The Watchful Bailiffs

I have been reading Mary Fulbrook’s challenging new book Bystander Society. It is subtitled ‘Conformity and Complicity in Nazi Germany and the Holocaust’, which makes clear what the book is about. This is a forensic historical study of how in the mid to late 1930s the German population as a whole was moved into a position of compliance with the emerging practices of the Nazi regime. Fulbrook understands bystanding as a posture that is socially constructed and capable of undergoing change. At a time when Western populations (in particular) seem to be more and more indifferent to egregious acts of violence and the curbing of peaceful protest, this book is a timely publication. As I recall saying at the very start of the COVID-19 pandemic, if you only act when it is blindingly obvious that you need to do something – then that is the definition of having left it too late.

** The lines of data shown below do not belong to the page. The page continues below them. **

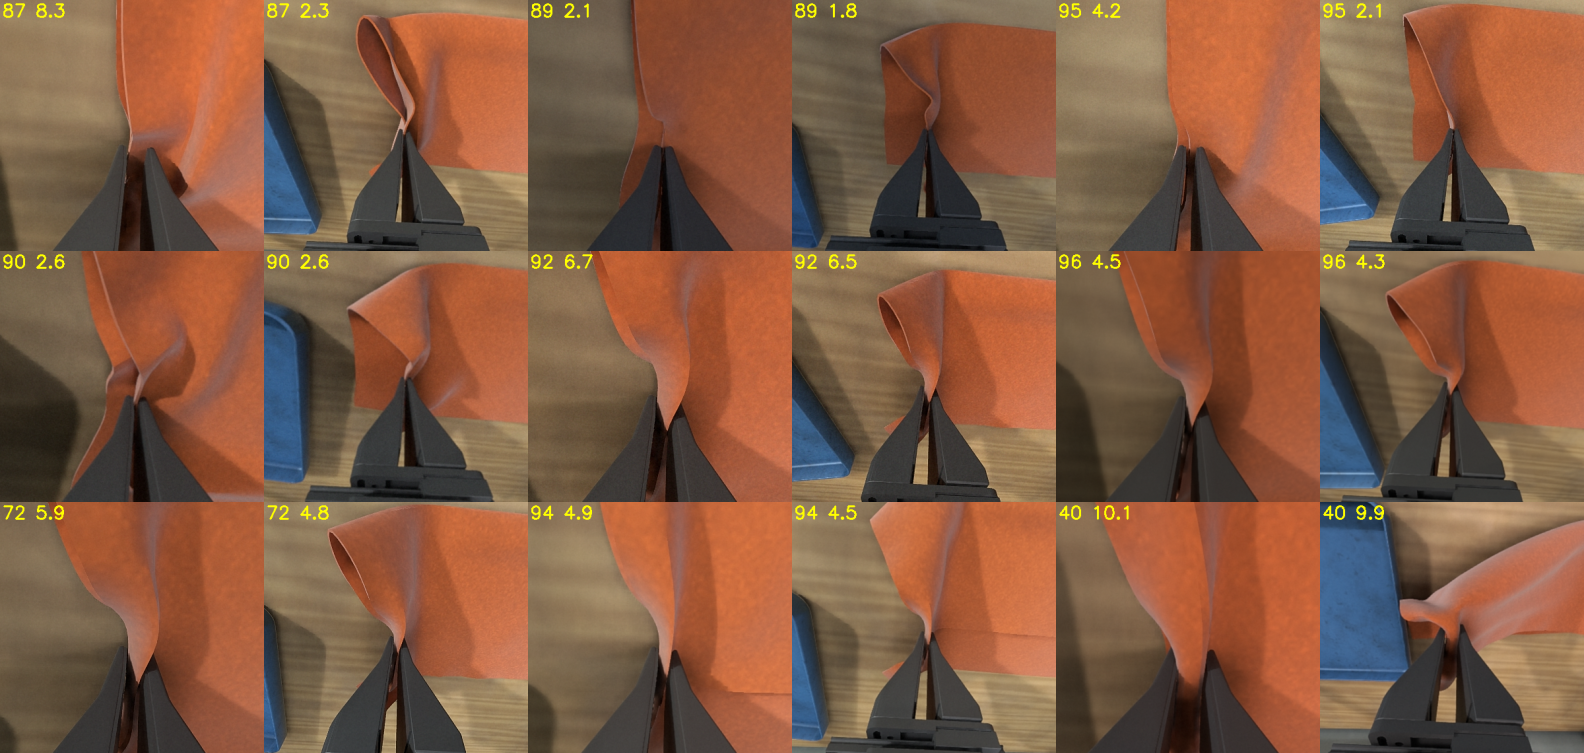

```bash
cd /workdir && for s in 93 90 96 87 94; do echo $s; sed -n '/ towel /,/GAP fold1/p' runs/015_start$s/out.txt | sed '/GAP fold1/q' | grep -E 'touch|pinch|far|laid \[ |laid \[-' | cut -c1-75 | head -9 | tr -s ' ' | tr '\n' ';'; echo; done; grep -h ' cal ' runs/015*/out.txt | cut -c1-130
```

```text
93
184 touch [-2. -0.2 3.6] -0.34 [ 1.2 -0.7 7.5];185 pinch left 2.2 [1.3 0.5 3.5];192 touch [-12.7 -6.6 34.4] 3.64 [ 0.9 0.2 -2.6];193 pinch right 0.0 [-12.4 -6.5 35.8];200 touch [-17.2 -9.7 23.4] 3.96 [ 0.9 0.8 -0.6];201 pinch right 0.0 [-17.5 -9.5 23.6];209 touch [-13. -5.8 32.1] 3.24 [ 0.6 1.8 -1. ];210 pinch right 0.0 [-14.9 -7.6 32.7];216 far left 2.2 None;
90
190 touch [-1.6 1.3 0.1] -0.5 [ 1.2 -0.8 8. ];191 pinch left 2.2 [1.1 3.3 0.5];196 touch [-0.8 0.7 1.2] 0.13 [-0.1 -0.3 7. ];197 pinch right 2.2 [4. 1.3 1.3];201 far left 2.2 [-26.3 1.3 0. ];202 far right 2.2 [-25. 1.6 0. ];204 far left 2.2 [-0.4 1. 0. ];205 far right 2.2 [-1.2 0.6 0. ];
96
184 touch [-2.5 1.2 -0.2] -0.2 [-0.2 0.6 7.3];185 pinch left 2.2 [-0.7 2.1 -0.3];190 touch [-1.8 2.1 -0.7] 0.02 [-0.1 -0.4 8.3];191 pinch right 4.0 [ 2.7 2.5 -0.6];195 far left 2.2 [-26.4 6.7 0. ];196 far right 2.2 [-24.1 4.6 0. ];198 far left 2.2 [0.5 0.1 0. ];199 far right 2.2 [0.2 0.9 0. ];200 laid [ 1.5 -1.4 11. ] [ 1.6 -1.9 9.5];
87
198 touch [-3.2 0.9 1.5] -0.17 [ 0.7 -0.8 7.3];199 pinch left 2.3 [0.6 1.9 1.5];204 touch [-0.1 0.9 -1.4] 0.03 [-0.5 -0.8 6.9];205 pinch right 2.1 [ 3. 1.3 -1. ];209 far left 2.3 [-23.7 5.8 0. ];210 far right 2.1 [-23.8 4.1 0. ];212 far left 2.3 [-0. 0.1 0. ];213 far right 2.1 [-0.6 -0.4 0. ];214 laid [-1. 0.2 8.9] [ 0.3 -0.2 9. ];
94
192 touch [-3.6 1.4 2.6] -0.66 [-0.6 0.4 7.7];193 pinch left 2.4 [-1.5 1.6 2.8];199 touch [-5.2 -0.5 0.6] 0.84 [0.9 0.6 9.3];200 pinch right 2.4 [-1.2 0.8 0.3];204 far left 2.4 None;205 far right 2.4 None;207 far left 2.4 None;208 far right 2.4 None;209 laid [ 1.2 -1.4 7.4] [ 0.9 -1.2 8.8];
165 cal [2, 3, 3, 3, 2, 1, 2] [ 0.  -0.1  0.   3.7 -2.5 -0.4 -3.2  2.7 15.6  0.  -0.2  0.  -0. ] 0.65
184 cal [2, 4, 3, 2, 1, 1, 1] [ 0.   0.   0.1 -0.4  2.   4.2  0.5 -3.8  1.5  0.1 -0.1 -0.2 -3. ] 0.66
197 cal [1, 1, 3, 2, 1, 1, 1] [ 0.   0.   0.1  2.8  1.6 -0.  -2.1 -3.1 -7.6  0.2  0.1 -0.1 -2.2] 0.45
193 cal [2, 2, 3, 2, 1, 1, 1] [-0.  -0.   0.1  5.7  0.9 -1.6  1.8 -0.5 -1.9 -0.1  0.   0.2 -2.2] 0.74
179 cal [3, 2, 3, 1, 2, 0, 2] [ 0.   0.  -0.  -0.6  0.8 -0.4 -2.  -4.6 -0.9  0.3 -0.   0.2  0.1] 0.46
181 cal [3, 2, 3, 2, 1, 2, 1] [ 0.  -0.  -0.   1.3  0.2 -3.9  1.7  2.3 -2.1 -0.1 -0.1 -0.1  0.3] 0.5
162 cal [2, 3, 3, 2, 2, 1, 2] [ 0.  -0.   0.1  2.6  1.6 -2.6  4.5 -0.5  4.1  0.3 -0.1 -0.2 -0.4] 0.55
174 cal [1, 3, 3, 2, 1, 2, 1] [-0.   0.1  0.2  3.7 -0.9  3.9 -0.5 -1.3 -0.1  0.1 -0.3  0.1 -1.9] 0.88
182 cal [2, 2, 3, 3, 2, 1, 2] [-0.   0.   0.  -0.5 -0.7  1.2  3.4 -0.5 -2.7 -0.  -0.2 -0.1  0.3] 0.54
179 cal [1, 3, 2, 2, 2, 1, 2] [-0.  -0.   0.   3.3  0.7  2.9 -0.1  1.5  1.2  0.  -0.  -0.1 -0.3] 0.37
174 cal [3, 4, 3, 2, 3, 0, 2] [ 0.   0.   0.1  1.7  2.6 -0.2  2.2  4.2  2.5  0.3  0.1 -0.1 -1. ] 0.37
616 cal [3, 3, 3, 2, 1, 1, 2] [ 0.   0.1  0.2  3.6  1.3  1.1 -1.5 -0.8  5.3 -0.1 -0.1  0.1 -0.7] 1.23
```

“And for anyone who, in the aftermath of the Holocaust, wants to give more meaning and content to the oft-repeated refrain ‘never again’, this may suggest many potential points for earlier or more effective intervention. It is, then, vital that we extend our understanding of the historically contingent conditions for the production of a bystander society”.

Fulbrook, Mary, 1951- author. (2023). Bystander society : conformity and complicity in Nazi Germany and the Holocaust. New York, NY :Oxford University Press, p. 399

The most dangerous circumstances steal upon us in such a way that by the time society might be roused to action, the means of action have been disassembled and silenced. Last week’s pantomime in the House of Commons, when something was both done and not done, epitomises a wilful complicity with chaos even while – elsewhere – a society is being dismantled by sustained violence. Distraction is the art of manipulation and deceit. While some bystanders may be innocent, and deprived of any realistic prospect of intervening, other bystanders occupy a role best described as ‘neutral’. These bystanders could do something, or work with others to intervene, but they choose to remain inactive.

Knud Nellemose 1908-1997 Dansk/Danish – Erindring/ Remembrance 1987 in the SMK – Statens Museum for Kunst, Copenhagen

‘Bystanding’ has been identified as a problem in society for a long time. The phrase ‘watchful bailiffs’ comes from the poem ‘A Description of the Morning’ by Jonathan Swift, written in 1709. Many older adults of that time lived with the memory of the English Civil War and a nation torn apart by violence and radical change. Describing the urban twilight of London as it awakes to an unheroic dawn, the poem observes the effects of growing trade, wealth and criminality. Swift describes a society busy sustaining mechanisms where servants are the victims of the powerful; apprentices carry the marks of malnutrition; and the destitute young are sent up chimneys. At the end of the poem, Swift writes:

The watchful bailiffs take their silent stands;
And schoolboys lag with satchels in their hands.

Swift, J. (1879). The Poetical Works of Jonathan Swift (Vol. 1). Houghton, Mifflin,.

A great deal of harm and inequality is woven into this observation of the early morning. The bailiffs – court attendants – were people of authority to whom the behaviour and conduct of the affluent would be known. Transcripts from trials are often the clearest historic records of people’s behaviour and relationships. It is here, in the courts, that at least some of the underbelly of capitalism could be seen. Yet the bailiffs are silent. Swift’s poem demonstrates the need for change, to end the cycles of exploitation he sees, but the people best placed to enable this are doing (and saying) nothing. They have their place, and watchful complicity comes with rewards.

In every organisation there are people behind those who appear in public. Often these servants of power are the ones who can alter the course of events. They are the people who enact the decision of the leaders and turn the cogs to make things work. Without their active help no regime can enact its policies, whatever these might be, and the ‘bailiffs’ can never be innocent bystanders. For good or ill they share the responsibility for each and every policy that is implemented by those in positions of executive power.